届いてほしい。私のために戦ってくれるなら。
私の気持ちは正しく伝えなきゃいけない。
「嘘だッ!だってレイは、いつも一人になったら泣いてた……レイのお父さんが、レイには必要なんだ……」
ひなたちゃんのその声は、震えていた。
まるで、迷子の子どものように震えていた。
「お父さん……?」
死んだ人は生き返らない。
それでも、ひなたちゃんがそう言うってことは……きっと、私はまたお父さんと会えるのかな。

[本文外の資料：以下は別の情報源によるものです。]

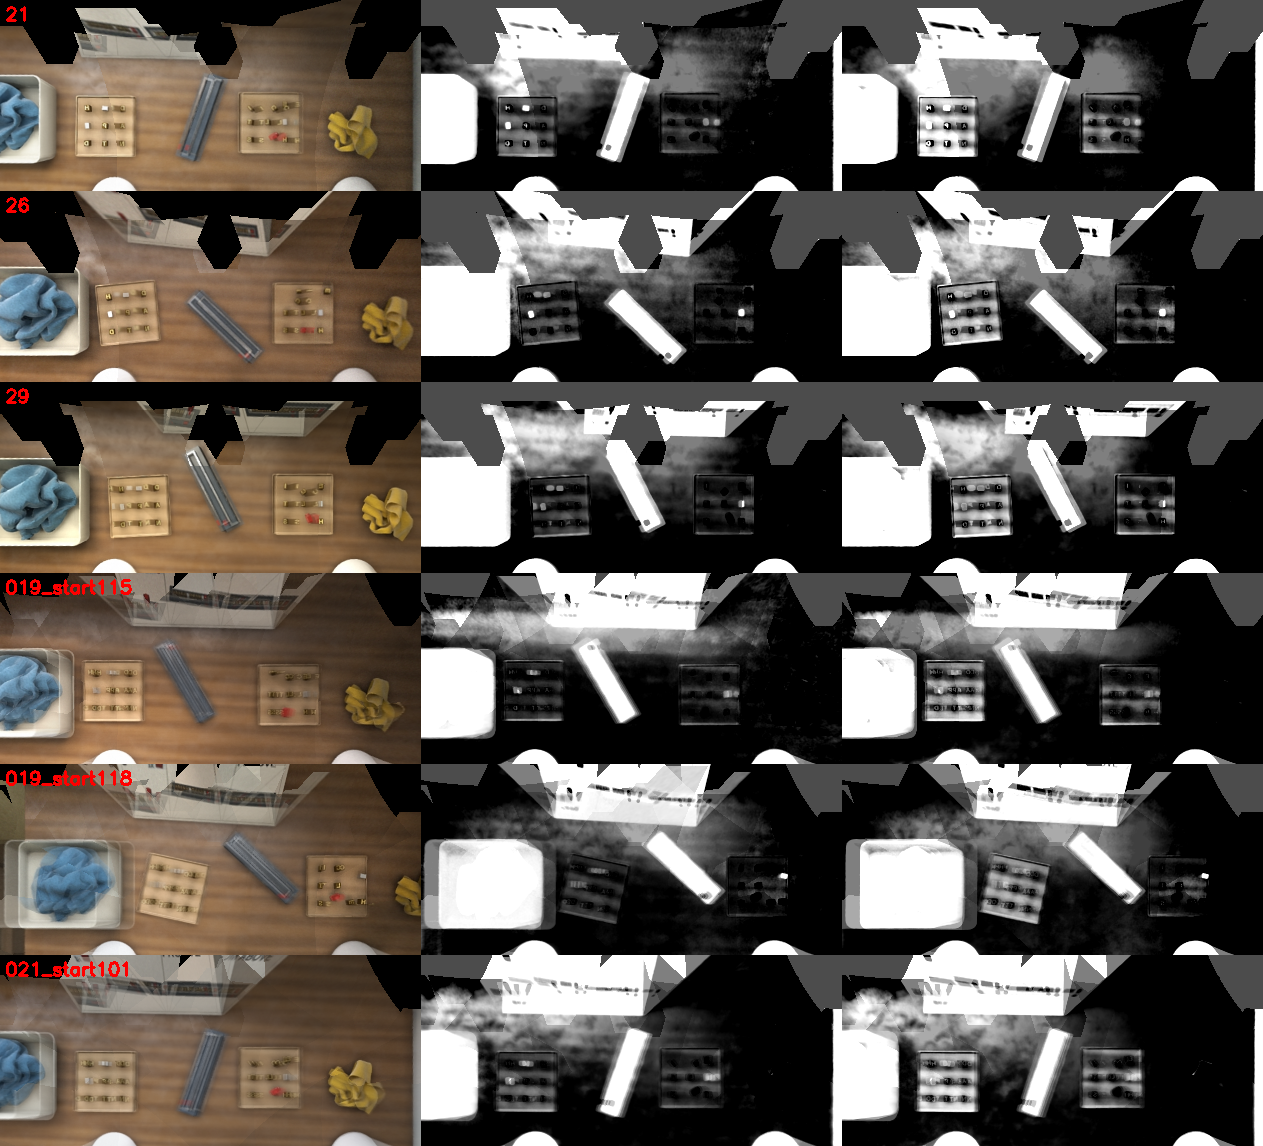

でも……やっぱりそのために誰かを殺すのは間違ってる。
「だから……離せッ!」
そう、ひなたちゃんは叫んでた。
必死なんだ。まるで、強がる子どものよう。
それでも、離さない。
離すものか!
だが、その願いは叶わない。
小さな二つの光とともに、私は両腕を失った。
熱が私の体を焼く痛みよりも、ひなたちゃんに突き放され、抱き合うこともできない痛みの方がつらい。
「アマテラス。ありがとう」
そう言ったひなたちゃんは、真っ白なワンピース姿で落ちていく。
そして、空中で鉄塊に跨がった。
「そろそろ、決着」
ひなたちゃんがそう言って、私に二つの鉄塊を向ける。
その表情は、髪に隠されてわからない。
私はその髪の下の表情が知りたい。